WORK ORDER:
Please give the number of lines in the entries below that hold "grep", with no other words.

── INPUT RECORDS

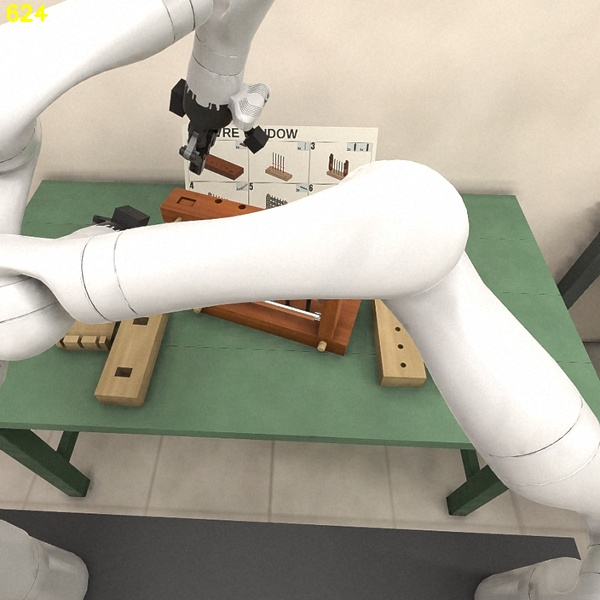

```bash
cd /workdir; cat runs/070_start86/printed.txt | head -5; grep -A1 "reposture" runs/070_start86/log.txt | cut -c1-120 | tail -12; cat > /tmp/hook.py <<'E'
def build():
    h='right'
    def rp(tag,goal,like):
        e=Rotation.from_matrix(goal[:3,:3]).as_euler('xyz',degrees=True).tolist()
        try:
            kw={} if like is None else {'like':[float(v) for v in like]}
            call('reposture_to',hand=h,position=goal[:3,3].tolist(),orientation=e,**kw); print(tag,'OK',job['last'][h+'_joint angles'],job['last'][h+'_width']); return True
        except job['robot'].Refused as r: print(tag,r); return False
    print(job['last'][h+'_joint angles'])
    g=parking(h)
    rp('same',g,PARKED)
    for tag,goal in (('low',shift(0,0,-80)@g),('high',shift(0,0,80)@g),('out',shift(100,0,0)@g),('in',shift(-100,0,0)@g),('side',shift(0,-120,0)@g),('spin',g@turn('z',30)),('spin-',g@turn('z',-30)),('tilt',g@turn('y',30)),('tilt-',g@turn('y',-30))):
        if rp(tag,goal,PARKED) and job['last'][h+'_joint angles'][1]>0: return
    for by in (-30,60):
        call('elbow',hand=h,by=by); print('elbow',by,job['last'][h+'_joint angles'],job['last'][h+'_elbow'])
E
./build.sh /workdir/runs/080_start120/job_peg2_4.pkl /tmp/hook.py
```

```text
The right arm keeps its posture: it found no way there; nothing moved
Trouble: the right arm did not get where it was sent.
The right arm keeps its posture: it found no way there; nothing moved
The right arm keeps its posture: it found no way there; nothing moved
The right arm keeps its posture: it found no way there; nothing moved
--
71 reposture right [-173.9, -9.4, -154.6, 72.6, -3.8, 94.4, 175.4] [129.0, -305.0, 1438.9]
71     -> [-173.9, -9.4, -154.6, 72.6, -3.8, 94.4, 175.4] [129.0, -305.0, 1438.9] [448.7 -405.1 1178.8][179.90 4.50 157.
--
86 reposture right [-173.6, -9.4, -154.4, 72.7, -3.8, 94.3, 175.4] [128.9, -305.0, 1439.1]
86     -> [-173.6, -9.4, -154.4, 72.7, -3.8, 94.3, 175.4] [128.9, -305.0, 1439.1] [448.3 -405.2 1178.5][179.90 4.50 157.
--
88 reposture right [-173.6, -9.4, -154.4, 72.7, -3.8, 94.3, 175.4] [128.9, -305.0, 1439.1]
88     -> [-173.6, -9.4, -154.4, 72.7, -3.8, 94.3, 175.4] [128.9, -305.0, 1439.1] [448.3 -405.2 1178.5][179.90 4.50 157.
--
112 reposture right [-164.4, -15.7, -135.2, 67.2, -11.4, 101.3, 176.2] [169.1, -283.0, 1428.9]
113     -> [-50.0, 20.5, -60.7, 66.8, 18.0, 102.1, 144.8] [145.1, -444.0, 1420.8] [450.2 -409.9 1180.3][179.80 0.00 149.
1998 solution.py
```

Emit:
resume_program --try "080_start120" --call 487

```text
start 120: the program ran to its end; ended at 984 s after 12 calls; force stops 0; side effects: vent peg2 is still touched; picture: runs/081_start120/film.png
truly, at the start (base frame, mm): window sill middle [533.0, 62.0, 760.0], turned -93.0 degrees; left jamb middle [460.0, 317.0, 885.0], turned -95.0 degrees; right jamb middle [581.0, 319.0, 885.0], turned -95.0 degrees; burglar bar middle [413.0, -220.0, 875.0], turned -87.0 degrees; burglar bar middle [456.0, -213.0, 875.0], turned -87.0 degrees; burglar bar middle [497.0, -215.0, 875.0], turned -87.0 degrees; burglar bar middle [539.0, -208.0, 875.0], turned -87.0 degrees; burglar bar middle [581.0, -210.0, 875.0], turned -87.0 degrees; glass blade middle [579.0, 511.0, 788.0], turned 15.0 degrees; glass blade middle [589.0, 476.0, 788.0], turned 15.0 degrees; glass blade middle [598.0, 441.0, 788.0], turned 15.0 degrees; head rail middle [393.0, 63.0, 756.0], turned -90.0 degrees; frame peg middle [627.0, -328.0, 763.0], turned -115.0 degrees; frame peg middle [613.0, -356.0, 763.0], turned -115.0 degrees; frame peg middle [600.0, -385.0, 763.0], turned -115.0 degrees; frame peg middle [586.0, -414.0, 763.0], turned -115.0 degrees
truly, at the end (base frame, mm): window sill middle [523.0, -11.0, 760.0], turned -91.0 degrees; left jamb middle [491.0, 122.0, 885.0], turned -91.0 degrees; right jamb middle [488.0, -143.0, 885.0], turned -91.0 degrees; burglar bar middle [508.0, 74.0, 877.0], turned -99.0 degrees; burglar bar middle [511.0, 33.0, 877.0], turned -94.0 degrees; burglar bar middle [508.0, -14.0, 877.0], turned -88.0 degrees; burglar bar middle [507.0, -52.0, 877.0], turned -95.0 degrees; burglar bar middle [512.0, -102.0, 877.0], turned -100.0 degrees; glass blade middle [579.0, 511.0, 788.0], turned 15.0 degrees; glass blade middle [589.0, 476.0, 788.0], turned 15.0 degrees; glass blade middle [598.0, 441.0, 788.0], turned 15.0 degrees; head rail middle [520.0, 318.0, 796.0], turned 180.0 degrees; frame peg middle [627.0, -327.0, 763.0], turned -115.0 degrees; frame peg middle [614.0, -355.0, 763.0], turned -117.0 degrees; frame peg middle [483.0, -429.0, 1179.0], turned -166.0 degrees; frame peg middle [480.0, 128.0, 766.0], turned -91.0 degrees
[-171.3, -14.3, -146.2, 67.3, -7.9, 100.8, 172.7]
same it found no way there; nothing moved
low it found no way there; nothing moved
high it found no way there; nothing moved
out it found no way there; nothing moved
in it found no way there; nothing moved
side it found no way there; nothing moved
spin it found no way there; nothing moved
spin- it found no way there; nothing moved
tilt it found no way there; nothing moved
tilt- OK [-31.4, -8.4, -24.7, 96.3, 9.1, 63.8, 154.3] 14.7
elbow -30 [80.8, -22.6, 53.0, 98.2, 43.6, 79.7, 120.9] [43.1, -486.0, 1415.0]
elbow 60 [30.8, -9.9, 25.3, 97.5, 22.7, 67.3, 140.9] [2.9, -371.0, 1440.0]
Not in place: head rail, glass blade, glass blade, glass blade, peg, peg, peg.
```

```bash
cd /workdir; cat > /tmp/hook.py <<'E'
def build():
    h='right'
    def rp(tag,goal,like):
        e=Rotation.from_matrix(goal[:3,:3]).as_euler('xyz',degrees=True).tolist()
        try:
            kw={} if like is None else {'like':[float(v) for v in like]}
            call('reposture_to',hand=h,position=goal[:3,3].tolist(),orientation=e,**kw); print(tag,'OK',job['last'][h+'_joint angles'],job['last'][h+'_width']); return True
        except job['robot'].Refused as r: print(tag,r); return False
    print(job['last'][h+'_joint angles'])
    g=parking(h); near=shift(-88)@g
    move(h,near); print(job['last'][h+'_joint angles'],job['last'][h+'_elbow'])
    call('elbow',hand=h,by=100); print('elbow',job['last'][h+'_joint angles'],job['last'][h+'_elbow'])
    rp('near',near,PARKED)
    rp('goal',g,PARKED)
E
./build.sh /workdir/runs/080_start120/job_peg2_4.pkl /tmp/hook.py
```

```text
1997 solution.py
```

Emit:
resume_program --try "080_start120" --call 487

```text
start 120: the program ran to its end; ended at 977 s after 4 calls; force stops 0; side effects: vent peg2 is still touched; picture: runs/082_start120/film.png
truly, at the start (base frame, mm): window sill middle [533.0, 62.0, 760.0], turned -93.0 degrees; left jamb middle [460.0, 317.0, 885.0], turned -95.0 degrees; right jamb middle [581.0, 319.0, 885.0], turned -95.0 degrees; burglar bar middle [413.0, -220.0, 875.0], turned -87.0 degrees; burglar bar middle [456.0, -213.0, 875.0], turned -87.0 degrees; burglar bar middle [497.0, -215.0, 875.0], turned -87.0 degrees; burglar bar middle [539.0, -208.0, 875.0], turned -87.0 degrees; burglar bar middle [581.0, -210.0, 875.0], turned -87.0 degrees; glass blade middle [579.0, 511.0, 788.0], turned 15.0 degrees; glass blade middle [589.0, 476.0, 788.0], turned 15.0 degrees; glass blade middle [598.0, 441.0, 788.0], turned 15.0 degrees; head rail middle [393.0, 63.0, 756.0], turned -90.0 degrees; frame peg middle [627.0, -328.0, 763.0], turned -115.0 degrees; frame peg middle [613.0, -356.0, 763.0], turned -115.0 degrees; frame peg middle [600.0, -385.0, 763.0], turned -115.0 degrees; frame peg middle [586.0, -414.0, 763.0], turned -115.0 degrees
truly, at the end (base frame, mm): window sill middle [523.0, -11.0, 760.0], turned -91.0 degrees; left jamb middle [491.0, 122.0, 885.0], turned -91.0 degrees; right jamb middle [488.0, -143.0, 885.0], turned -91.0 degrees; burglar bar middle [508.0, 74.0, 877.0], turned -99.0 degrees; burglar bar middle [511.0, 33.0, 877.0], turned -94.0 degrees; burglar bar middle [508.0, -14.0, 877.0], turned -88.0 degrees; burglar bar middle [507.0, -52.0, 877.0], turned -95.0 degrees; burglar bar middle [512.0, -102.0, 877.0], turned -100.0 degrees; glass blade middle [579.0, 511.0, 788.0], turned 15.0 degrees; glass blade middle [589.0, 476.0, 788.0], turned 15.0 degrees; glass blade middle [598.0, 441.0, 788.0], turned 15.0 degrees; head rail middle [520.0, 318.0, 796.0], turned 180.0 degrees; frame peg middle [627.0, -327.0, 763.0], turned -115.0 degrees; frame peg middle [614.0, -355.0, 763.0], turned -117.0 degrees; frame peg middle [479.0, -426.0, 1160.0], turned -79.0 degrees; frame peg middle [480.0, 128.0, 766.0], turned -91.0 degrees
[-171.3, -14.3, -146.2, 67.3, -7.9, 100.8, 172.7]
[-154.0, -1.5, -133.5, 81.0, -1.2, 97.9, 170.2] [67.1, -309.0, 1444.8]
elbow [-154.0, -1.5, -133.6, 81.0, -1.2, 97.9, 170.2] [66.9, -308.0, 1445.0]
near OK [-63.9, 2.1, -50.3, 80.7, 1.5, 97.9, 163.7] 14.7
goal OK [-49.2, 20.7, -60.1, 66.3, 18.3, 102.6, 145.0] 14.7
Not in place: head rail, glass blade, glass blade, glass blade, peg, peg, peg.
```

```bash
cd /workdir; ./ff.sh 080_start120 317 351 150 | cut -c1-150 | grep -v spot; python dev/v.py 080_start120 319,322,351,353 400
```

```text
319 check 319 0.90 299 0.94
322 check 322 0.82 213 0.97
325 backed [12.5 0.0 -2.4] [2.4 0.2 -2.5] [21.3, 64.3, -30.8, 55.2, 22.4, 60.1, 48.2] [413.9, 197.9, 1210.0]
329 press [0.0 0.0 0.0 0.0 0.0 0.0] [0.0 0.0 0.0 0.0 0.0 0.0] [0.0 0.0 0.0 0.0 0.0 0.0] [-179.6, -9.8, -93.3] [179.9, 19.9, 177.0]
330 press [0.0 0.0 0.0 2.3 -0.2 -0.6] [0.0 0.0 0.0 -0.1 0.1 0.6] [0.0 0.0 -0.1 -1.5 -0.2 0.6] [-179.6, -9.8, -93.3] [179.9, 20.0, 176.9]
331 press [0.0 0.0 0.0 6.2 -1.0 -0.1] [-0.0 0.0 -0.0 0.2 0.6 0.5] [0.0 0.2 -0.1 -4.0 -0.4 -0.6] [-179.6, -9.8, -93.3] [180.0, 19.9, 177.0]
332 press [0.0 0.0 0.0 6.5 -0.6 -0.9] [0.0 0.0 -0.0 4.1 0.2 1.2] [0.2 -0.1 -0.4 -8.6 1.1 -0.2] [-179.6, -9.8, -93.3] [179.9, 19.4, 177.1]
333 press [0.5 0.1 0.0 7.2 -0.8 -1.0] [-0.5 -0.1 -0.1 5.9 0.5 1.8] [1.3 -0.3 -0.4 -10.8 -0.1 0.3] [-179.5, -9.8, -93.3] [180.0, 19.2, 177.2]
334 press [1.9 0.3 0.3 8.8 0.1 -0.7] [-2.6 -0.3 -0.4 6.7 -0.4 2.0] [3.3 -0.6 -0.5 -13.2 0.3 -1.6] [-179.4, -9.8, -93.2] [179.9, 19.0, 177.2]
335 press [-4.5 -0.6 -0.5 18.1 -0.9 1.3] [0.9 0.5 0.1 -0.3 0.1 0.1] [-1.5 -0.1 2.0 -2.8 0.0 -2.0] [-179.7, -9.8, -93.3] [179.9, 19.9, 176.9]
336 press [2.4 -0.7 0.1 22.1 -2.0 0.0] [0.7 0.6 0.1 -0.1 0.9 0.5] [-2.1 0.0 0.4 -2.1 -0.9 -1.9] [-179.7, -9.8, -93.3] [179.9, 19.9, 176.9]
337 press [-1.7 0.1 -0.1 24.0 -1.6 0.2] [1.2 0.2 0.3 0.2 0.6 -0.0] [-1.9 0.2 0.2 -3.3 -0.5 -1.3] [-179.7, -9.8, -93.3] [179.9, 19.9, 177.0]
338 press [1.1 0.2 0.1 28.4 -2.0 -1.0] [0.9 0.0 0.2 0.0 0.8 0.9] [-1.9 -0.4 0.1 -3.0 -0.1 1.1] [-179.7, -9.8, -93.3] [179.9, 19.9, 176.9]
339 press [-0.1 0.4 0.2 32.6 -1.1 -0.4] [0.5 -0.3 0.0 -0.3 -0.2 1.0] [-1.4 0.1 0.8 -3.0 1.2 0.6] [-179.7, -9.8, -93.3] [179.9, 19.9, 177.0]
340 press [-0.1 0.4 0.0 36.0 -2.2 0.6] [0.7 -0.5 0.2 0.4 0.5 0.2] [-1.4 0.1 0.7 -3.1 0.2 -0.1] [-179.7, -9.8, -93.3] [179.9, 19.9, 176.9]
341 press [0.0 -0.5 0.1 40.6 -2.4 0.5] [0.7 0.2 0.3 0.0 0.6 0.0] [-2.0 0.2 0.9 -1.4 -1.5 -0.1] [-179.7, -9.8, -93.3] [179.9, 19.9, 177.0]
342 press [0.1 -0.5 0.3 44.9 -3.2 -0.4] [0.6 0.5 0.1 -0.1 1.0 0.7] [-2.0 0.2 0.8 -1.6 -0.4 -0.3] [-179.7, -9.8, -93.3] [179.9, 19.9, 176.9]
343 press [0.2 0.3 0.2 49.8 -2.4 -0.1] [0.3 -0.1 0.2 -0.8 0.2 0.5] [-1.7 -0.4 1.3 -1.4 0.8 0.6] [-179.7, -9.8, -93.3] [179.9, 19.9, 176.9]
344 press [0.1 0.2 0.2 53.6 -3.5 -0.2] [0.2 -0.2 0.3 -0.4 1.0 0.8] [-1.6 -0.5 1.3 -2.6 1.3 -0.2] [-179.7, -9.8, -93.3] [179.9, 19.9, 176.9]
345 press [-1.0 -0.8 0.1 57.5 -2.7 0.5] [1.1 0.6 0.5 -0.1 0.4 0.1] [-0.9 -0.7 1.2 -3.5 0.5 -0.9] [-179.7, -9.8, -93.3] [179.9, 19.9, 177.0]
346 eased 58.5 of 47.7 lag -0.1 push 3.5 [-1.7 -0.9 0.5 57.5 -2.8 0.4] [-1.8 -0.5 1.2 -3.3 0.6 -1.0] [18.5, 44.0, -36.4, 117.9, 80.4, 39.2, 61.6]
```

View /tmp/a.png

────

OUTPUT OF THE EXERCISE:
2